I was taking photographs when I heard the news. It’s hit me hard. If I type I cant cry. So I am typing.
I feel like I’ve lost my father. Again. Worse this time. This person I knew.
I have just answered the phone to a shaky voice telling me a good friend of mine has died.
Graham Wiseman was more than a friend though. He was a father figure, a mentor, a teacher, the one guy who enabled me to do what I do.
Of course he would deny all this. He was far too humble to take any credit for the kindness and inspiration he passed on to others.
He would do anything for anyone. He did so much for me.

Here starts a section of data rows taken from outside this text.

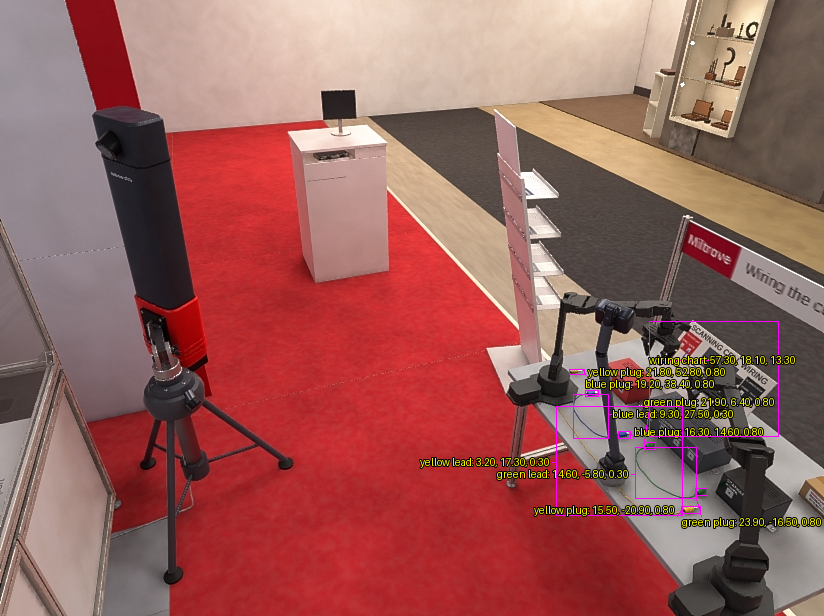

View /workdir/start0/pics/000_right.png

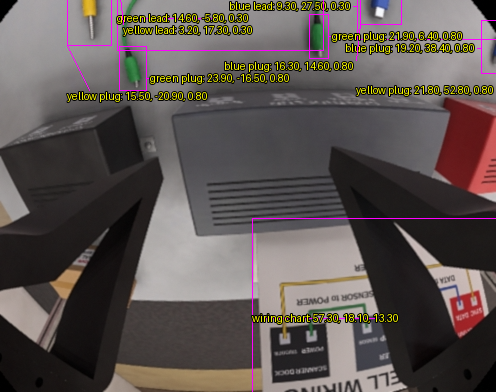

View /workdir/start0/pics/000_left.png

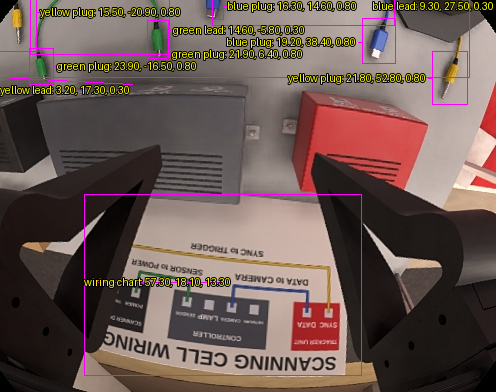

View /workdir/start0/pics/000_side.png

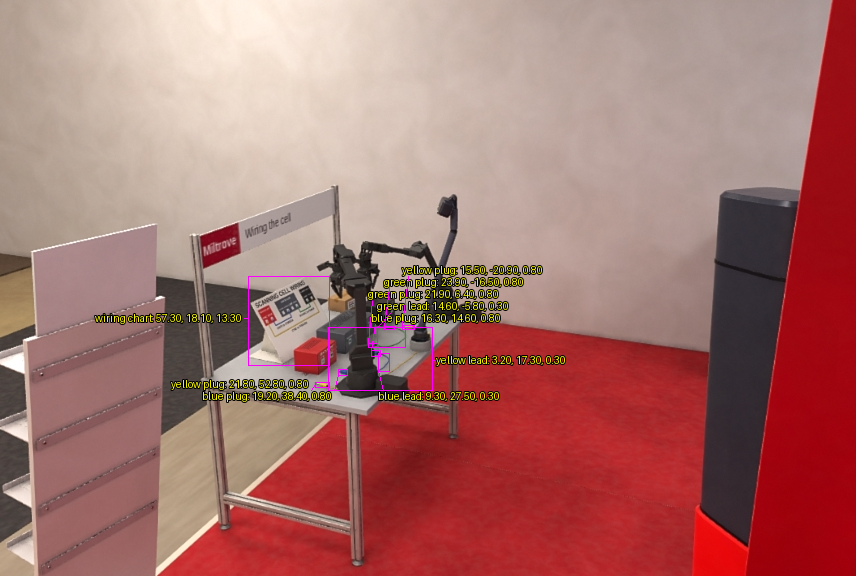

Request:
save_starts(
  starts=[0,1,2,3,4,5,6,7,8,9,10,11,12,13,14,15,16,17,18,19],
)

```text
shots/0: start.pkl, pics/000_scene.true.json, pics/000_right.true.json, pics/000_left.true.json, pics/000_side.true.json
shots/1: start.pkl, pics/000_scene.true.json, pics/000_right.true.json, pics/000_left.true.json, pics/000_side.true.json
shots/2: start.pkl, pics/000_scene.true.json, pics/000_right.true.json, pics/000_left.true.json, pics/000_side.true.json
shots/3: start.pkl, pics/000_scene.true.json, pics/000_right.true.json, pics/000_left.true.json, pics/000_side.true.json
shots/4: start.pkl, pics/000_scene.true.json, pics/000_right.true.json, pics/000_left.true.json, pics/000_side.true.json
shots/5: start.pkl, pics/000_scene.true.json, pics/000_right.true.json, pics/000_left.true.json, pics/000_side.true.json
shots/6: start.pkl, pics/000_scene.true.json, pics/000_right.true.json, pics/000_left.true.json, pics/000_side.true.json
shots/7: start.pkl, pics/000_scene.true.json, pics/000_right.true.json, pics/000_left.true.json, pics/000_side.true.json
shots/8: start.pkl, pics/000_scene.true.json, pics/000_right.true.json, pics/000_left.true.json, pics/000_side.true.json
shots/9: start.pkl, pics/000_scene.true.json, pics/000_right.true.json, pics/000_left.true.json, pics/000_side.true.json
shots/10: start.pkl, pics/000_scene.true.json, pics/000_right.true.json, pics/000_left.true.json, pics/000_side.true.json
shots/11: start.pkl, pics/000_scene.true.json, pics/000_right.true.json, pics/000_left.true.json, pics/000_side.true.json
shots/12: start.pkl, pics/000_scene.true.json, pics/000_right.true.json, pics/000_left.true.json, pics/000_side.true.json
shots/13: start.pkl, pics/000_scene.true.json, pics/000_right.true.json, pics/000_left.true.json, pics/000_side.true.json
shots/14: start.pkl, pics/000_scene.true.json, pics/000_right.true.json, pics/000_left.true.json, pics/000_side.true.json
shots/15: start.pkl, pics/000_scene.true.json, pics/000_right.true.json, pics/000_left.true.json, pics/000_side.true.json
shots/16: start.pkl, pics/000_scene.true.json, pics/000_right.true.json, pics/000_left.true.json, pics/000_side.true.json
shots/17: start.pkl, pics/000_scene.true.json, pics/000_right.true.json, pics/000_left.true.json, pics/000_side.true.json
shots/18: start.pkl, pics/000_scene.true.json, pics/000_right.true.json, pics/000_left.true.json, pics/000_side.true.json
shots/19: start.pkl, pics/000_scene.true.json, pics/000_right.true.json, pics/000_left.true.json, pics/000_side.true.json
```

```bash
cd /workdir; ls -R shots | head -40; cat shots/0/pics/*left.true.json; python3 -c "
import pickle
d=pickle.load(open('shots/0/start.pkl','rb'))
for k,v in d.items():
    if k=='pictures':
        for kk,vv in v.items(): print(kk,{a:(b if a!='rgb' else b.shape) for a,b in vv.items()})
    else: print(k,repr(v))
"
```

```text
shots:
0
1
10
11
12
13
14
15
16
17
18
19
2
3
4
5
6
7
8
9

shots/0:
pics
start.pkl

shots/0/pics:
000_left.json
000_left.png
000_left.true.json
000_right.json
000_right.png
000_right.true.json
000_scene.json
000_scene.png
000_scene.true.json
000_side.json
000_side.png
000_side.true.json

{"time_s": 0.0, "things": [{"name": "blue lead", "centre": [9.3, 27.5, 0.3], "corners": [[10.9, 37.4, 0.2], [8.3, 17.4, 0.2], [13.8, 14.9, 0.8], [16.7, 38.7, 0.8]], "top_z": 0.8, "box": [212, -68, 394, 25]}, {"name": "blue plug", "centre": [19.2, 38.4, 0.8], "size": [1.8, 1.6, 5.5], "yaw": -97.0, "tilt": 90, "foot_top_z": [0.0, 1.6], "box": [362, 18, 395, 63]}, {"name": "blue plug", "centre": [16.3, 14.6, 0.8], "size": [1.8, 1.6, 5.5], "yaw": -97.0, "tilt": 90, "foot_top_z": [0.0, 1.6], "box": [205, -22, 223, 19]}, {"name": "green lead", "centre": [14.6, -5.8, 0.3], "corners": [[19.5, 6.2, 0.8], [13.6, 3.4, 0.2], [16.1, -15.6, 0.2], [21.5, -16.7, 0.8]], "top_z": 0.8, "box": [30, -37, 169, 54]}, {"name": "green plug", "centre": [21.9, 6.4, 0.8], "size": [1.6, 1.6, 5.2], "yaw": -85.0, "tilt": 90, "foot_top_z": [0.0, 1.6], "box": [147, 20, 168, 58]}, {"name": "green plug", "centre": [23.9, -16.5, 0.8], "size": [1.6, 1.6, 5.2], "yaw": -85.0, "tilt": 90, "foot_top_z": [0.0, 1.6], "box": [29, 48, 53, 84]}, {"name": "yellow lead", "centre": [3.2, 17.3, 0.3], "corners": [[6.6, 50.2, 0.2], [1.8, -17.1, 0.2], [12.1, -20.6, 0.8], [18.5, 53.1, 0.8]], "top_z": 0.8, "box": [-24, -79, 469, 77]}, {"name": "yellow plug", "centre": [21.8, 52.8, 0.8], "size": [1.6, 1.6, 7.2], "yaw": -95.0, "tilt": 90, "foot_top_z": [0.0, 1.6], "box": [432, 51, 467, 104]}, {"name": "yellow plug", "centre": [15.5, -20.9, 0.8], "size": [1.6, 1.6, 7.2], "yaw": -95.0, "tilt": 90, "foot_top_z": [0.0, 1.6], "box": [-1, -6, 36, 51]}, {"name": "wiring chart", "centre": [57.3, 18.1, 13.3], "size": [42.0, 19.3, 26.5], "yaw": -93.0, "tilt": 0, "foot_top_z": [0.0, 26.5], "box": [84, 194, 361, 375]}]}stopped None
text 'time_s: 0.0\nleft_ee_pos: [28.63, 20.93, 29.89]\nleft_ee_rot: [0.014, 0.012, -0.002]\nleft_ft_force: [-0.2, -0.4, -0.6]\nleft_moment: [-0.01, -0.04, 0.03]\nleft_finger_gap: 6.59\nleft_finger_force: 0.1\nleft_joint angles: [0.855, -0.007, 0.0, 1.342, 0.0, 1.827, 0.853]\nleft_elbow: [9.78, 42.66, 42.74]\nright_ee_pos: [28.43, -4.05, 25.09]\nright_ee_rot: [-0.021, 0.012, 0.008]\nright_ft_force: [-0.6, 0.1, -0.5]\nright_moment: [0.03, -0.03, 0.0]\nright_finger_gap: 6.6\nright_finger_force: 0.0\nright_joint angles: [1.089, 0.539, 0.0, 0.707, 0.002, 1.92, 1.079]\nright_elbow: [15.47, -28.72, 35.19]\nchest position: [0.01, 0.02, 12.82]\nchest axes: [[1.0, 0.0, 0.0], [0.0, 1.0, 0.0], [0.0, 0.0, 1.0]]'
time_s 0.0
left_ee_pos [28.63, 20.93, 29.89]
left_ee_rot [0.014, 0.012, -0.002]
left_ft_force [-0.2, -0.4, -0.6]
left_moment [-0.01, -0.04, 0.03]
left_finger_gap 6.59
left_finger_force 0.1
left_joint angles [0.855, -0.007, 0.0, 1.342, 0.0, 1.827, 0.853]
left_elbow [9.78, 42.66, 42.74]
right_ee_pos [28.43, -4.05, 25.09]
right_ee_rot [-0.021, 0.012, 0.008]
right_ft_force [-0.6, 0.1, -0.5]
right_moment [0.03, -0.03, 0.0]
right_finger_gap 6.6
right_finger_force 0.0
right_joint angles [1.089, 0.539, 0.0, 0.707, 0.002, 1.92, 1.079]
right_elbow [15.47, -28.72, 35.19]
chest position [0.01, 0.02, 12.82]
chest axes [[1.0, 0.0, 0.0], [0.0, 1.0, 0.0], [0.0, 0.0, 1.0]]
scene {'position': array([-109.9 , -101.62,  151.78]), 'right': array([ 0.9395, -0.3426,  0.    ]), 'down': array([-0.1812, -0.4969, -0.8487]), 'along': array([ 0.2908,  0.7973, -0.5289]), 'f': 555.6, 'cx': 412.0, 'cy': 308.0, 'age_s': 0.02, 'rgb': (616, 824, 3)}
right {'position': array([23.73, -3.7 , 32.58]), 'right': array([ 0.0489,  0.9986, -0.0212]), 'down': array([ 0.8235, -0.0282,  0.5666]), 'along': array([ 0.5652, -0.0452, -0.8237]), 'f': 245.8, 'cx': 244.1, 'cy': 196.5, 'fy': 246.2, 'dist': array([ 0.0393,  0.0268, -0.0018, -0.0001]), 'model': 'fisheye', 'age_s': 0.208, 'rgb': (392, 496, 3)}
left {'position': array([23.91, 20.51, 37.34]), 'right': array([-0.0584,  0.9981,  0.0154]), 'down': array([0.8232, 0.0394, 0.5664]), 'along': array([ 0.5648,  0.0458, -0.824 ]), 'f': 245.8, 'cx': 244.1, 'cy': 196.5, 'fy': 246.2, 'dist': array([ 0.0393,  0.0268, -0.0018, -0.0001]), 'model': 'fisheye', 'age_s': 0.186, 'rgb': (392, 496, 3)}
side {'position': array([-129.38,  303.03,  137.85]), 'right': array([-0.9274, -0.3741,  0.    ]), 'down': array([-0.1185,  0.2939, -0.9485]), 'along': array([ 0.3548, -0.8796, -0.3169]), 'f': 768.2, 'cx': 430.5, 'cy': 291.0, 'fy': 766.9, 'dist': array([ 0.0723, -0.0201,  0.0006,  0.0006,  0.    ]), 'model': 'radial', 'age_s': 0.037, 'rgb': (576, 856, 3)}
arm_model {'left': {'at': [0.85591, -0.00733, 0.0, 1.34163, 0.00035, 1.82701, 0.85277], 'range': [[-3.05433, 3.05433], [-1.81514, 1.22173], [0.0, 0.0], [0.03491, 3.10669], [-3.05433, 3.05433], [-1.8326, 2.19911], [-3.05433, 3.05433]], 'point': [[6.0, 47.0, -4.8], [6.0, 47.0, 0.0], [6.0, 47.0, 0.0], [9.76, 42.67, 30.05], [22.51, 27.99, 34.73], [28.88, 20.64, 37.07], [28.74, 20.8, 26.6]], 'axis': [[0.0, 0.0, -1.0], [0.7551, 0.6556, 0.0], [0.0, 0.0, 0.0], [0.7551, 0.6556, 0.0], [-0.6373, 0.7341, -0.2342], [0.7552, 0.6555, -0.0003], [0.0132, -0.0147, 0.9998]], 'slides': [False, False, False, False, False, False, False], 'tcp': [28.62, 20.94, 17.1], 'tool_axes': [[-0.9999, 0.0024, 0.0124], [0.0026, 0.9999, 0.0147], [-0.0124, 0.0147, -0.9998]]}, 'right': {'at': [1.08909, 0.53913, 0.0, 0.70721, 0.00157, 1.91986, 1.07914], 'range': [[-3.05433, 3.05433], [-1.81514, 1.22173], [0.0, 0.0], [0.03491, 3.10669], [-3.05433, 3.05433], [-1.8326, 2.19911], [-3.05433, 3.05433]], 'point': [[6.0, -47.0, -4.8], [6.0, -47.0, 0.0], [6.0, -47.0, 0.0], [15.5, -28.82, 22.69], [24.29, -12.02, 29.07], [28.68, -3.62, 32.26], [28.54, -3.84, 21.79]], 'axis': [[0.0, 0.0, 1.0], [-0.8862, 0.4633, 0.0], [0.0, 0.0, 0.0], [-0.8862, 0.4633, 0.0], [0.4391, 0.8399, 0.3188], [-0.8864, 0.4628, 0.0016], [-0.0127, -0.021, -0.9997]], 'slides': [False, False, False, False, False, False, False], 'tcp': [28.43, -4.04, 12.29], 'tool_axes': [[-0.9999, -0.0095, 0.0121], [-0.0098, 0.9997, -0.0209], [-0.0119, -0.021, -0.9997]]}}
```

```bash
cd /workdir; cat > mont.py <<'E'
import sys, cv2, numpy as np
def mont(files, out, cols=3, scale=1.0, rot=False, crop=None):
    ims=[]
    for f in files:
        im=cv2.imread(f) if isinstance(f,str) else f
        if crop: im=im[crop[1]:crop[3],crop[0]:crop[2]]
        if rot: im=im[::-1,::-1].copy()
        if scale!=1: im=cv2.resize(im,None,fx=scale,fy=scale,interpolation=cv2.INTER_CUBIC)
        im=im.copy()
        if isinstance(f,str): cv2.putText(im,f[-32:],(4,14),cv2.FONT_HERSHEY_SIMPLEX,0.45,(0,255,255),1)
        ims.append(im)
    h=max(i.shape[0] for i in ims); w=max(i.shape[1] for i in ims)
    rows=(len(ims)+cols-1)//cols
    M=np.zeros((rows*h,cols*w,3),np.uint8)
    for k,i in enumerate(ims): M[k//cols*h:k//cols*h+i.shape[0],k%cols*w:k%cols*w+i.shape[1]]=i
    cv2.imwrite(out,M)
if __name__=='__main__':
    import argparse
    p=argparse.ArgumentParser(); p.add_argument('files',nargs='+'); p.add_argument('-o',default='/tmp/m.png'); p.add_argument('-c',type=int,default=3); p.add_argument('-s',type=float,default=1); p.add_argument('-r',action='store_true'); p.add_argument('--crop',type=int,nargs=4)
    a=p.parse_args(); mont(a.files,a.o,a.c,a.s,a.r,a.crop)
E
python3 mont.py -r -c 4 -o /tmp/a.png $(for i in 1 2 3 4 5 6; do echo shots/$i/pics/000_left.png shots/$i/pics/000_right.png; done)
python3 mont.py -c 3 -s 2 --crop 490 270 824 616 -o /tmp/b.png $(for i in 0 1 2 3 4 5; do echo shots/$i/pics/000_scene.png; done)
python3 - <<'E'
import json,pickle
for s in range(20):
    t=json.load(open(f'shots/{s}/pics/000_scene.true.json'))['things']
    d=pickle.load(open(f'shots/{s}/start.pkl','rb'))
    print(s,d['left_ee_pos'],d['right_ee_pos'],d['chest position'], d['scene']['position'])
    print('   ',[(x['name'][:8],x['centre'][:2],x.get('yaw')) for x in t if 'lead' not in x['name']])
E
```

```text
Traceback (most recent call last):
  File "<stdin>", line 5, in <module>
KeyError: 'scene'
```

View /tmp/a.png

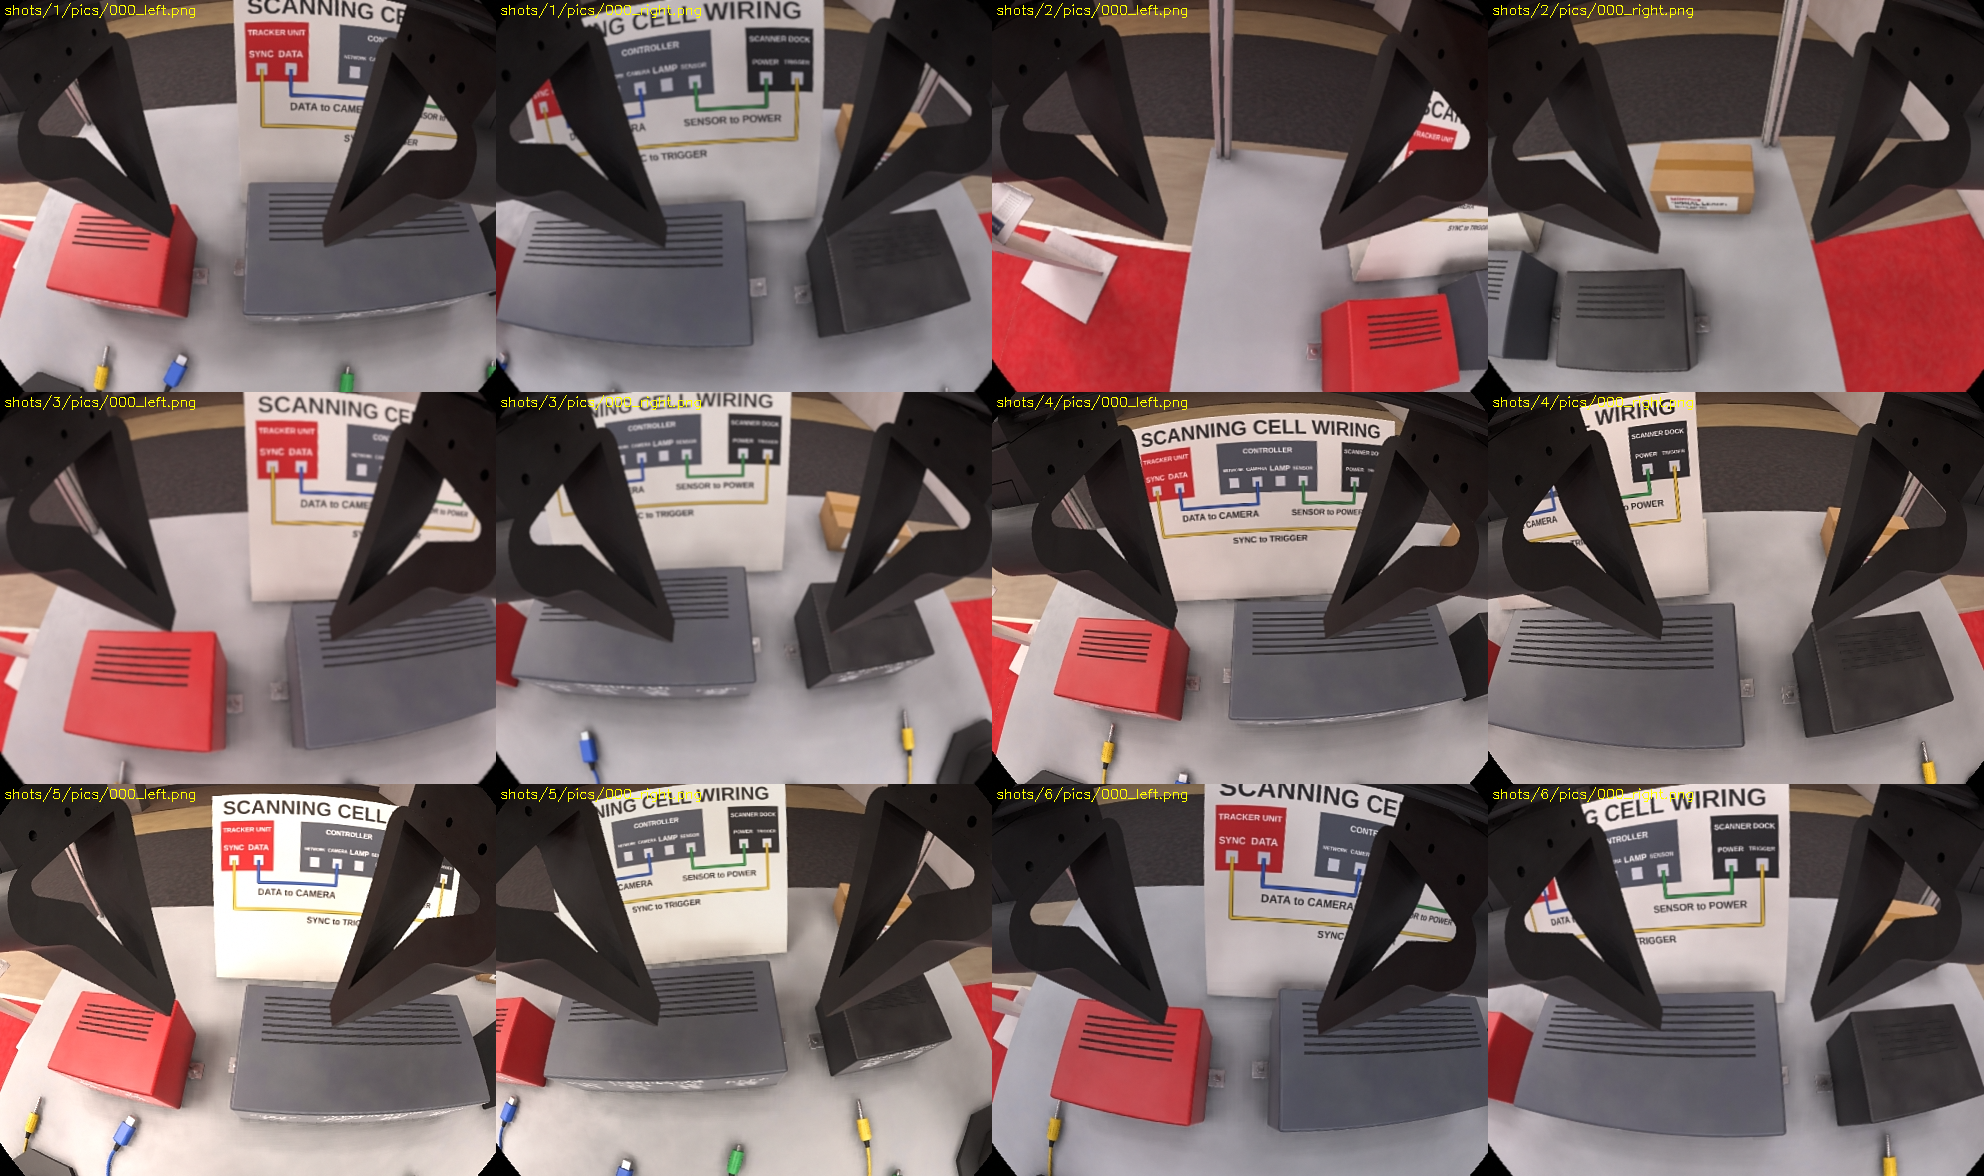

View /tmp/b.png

Up until recently Graham owned Redding Photographic studio in Rugby Town centre. The studio had offered it’s services since 1904 and Graham was proud to pick it up and carry it past it’s centenary.
I had I met Graham through his step daughter. I was heading off to travel the world and he told me not to take the ridiculously compact APS camera that was in my back pack.
I ignored him and it was many countries and years later when I returned to Rugby and told Graham he was right.
I was on the dole at the time and could earn an extra tenner a week if I was on a work placement. I asked Graham if he would sign me off not really intending to do any work. He did and even lied to the officials that would pop round and ask how I was doing. I was in a band. I didn’t need a job.
But I found myself spending more and more time in the studio. Whenever I was in town I would pop in.
I got to grips with Photoshop before I learned how to take a decent photo and with access to the studio dark room, I was developing and printing before learning how to use a camera properly.
I felt like a photographer. So I walked into the local newspaper and said I was a photographer. Graham had a way of installing confidence in people. At that point I hadn’t really taken any photos I was truly happy with. Still, someone had phoned while I was in the newspaper offices reporting the photographer had just broken both of her arms in a car crash. And I got the job.
That night I remember the both of us reading the manual of the newspapers weighty digital SLR. One of the first. We marveled at the technology. I knew I was hooked.
Still not wanting me to learn the wrong way, Graham gave me an old 1950’s manual rangefinder telling me it would do till I could afford a Leica. He was only half Joking.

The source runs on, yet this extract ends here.